Arrowsmith é um personagem composto pelas contradições inerentes ao ser humano, dividido entre o amor pela esposa e pelo seu ofício; no caso, a ciência. O que o filme põe em jogo é a manipulação do talento de Arrowsmith como cientista e a dificuldade de não se deixar perder o foco no trabalho científico pela sedução do poder. O talentoso cientista, interpretado com muita dedicação pelo ator Ronald Colman, abre mão de uma promissora carreira de cientista para ser médico em Dakota do Sul, cidade de nascença da esposa. Ele retorna ao trabalho de cientista quando ajuda um fazendeiro e consegue eliminar uma doença que havia afetado a sua criação de vacas.
A competência de Arrowsmith como cientista o leva ao mais elevado instituto de pesquisa de Nova Iorque, Como resultado desse trabalho, ele é destacado às Antilhas para resolver um caso de epidemia de peste bubônica, onde o trabalho de médico e cientista se misturava. Arrowsmith fica então dividido entre uma função e outra. Por fim, ele controla a peste bubônica, mas perde a mulher e vários amigos que se contaminam com a doença. O caos da situação é muito bem explorado na exuberante fotografia contrastada de Ray June, em que o preto e o branco são bem demarcados, tal como está a alma do protagonista. O que se vê é fundamental, já que o inimigo aqui apesar de poderoso é minusculamente invisível aos olhos humanos, e sem contar que crises como esta revela muito tanto acerca das ambições dos individuos quanto da bravura de outros.
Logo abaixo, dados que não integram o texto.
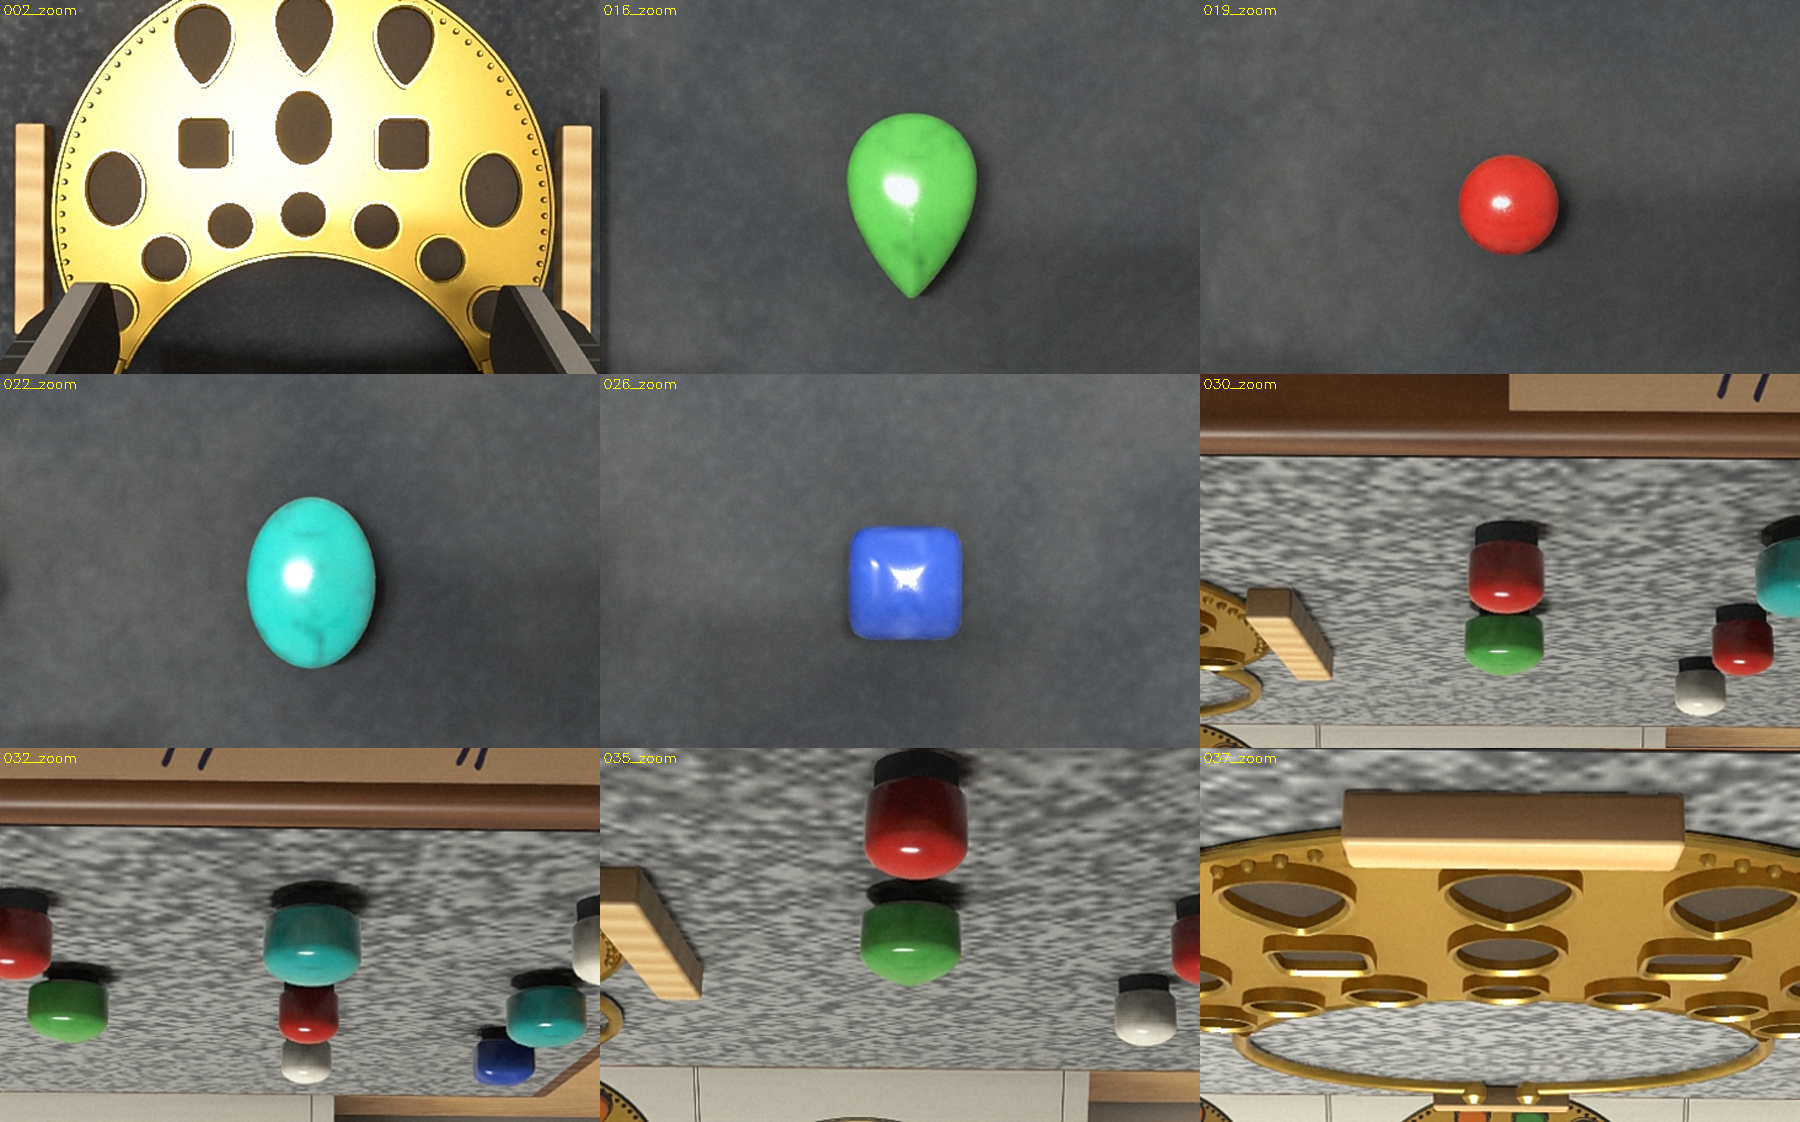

Mais uma vez Ford centra um filme em um homem comum exemplar. Sem perder o encanto narrativo, característica básica do universo fordiano, "Médico e amante" nos brinda com reflexões interessantes sobre o papel da ciência, da religiosidade e do homem em nossa sociedade. Os valores morais fordianos estão mais uma vez presentes, assim como a valorização da abnegação dos indivíduos para a edificação de um país. O sacrifício está na base dessa odisseia da ciência contra o mundo invisível dos microrganismos, tal como vivemos hoje com a Covid-19, que faz dessa obra de Ford ainda mais atual do que nunca. "Médico e amante" é um excelente achado da vasta filmografia de Ford, que merece ser descoberto para o deleite do bem aventurado público.